Thursday, May 21, 2020

Pearls of Wisdom

Dr. Rachel Naomi Remen is Clinical Professor of Family and Community Medicine at UCSF School of Medicine and Founder and Director of the Institute for the Study of Health and Illness at Commonweal. She is one of the best-known of the early pioneers of Holistic and Integrative Medicine. Dr. Remen has had Crohn's disease for more than 60 years and has been counseling those with chronic and terminal illness for almost 40 years.  

She also happens to be the author of one of my favorite books, My Grandfather's Blessings: Stories of Strength, Refuge, and Belonging. The book is a series of essays about noticing, receiving and being blessings in life and I would like to share one with you. It falls under the section "Finding Strength, Taking Refuge." This essay spoke to me when I re-read it this week in the midst of Covid and reopening and hearing that the novel coronavirus may be with us for quite some time. It is entitled, Pearls of Wisdom.

"Some of the oldest and most delightful written words in the English language are the collective nouns dating from medieval times used to describe groups of birds and beasts. Many of these go back five hundred years or more, and lists of them appeared as early as 1440 in some of the first books printed in English. These words frequently offer insight into the nature of the animals or birds they describe. Sometimes this is factual and sometimes poetic. Occasionally it is profound: a pride of lions, a party of jays, an ostentation of peacocks, an exultation of larks, a gaggle of geese, a charm of finches, a bed of clams, a school of fish, a cloud of gnats, and a parliament of owls are some examples. Over time, these sorts of words have been extended to other things as well. One of my favorites is pearls of wisdom.

An oyster is soft, tender, and vulnerable. Without the sanctuary of its shell it could not survive. But oysters must open their shells in order to "breathe" water. Sometimes while an oyster is breathing, a grain of sand will enter its shell and become a part of its life from then on.

Such grains of sand cause pain, but an oyster does not alter its soft nature because of this. It does not become hard and leathery in order not to feel. It continues to entrust itself to the ocean, to open and breathe in order to live. But it does respond. Slowly and patiently, the oyster wraps the grain of sand in thin translucent layers until, over time, it has created something of great value in the place where it was most vulnerable to pain. A pearl might be thought of as an oyster's response to suffering. Not every oyster can do this. Oysters that do are far more valuable to people than oysters that do not.

Sand is a way of life for an oyster. If you are soft and tender and must live on the sandy floor of the ocean, making pearls becomes a necessity if you are to live well.

Disappointments and loss are a part of every life. Many times we can put such things behind us and get on with the rest of our lives. But not everything is amenable to this approach. Some things are too big or too deep to do this, and we'll have to leave important parts of ourselves behind if we treat them in this way. These are the places where wisdom begins to grow in us. It begins with suffering that we do not avoid or rationalize or put behind us. It starts with the realization that our loss, whatever it is, has become a part of us and has altered our lives so profoundly that we cannot go back to the way it was before.
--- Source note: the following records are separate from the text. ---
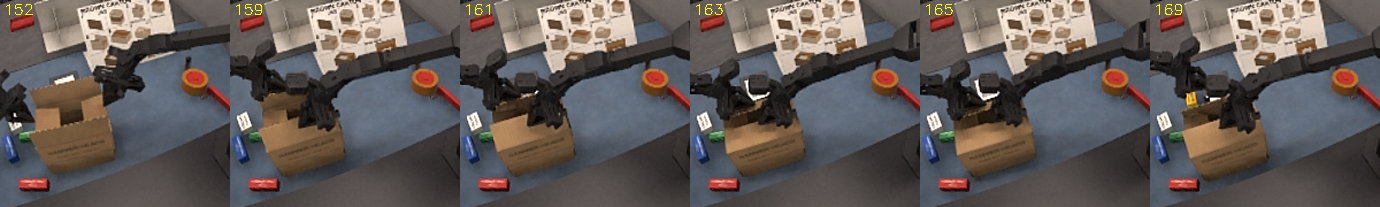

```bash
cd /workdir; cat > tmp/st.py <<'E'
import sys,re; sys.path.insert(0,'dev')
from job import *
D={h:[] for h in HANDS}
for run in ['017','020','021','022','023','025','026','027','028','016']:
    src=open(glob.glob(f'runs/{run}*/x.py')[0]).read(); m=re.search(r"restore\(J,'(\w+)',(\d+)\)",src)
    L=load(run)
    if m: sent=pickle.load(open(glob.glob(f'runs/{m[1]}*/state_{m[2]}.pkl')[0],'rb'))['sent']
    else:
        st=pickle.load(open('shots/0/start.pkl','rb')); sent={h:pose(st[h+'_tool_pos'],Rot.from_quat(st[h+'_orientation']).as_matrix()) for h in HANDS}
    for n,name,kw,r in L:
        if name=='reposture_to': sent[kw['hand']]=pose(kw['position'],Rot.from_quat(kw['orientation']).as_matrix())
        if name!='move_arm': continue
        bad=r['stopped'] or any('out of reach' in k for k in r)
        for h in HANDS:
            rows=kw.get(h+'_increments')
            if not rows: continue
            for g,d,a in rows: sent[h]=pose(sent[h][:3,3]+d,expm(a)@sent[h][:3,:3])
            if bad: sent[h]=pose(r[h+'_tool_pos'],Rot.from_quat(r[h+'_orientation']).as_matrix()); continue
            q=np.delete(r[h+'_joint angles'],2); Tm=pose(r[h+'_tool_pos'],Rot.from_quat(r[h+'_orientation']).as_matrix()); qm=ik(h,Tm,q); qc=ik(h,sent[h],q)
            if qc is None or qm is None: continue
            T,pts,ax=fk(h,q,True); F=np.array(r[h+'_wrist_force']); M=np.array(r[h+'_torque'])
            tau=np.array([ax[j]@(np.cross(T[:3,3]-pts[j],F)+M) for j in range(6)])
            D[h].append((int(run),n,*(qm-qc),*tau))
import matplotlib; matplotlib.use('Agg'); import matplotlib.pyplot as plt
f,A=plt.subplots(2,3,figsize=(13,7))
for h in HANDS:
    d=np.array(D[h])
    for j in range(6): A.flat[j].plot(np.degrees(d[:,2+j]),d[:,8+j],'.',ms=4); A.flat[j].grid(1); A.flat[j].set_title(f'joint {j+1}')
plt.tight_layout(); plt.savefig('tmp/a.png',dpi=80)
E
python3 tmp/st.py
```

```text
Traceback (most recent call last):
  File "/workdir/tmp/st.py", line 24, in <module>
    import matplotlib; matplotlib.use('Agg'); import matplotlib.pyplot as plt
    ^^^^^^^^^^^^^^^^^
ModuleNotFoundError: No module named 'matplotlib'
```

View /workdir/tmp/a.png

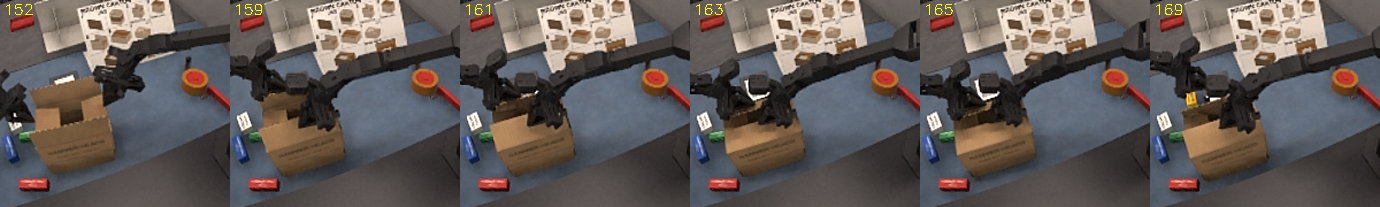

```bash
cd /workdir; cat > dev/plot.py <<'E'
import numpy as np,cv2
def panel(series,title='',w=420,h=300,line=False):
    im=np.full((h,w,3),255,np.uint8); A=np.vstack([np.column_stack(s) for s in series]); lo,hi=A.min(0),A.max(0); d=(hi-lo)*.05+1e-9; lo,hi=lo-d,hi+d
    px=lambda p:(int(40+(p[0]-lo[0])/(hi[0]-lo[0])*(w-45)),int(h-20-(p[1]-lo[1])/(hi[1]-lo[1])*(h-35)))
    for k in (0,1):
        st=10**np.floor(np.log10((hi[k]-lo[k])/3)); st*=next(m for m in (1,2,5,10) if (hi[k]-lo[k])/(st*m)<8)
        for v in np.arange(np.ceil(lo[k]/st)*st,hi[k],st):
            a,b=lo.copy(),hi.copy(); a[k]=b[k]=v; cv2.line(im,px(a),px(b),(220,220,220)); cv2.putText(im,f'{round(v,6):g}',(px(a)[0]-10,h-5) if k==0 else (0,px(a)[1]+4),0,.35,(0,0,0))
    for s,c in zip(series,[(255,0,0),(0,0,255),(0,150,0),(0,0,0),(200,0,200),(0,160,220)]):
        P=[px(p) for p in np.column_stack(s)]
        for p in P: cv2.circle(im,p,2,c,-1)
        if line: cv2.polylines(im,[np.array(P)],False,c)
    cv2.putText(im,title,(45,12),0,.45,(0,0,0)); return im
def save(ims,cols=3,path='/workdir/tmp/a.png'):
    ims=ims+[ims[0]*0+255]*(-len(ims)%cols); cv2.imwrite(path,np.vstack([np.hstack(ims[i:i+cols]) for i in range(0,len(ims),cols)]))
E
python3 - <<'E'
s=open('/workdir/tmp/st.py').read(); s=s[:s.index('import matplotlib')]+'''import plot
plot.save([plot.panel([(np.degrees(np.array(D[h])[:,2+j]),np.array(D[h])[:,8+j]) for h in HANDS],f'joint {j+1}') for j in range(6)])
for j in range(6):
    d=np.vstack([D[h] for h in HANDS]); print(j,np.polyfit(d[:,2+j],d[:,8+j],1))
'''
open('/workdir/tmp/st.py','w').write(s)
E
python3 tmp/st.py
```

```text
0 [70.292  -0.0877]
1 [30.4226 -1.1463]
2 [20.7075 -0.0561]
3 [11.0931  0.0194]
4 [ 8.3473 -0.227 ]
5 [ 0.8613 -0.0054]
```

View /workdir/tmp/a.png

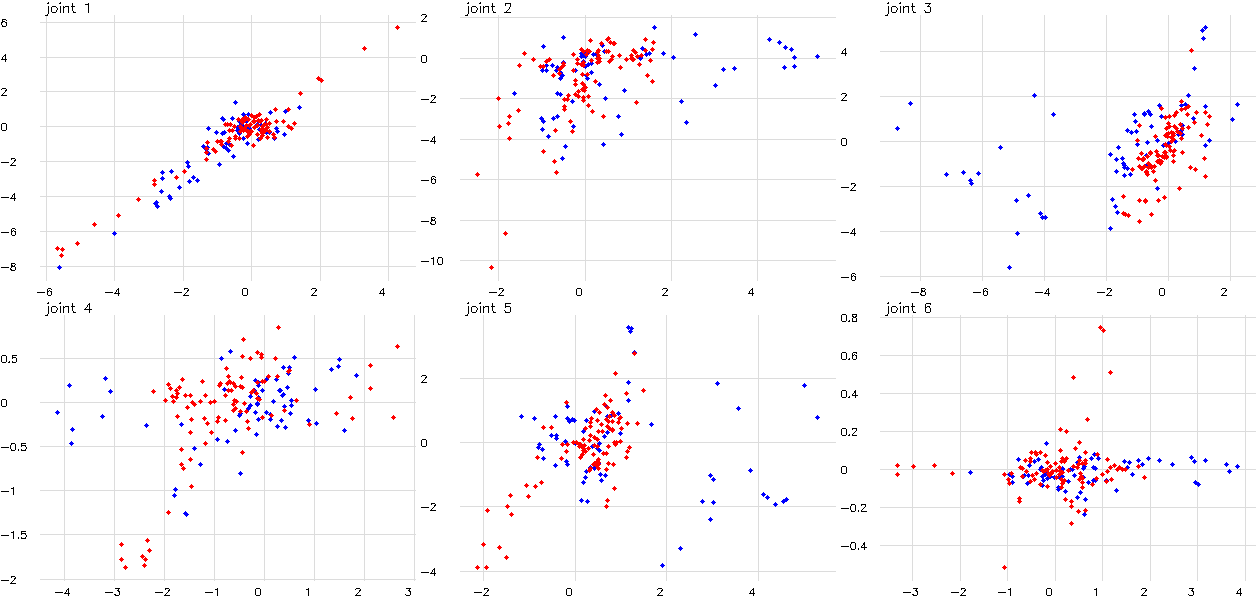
Something in us can transform such suffering into wisdom. The process of turning pain into wisdom often looks like a sorting process. First we experience everything. Then one by one we let things go, the anger, the blame, the sense of injustice, and finally even the pain itself, until all we have left is a deeper sense of the value of life and a great capacity to live it."

PT

2 comments:

  1. Beautiful!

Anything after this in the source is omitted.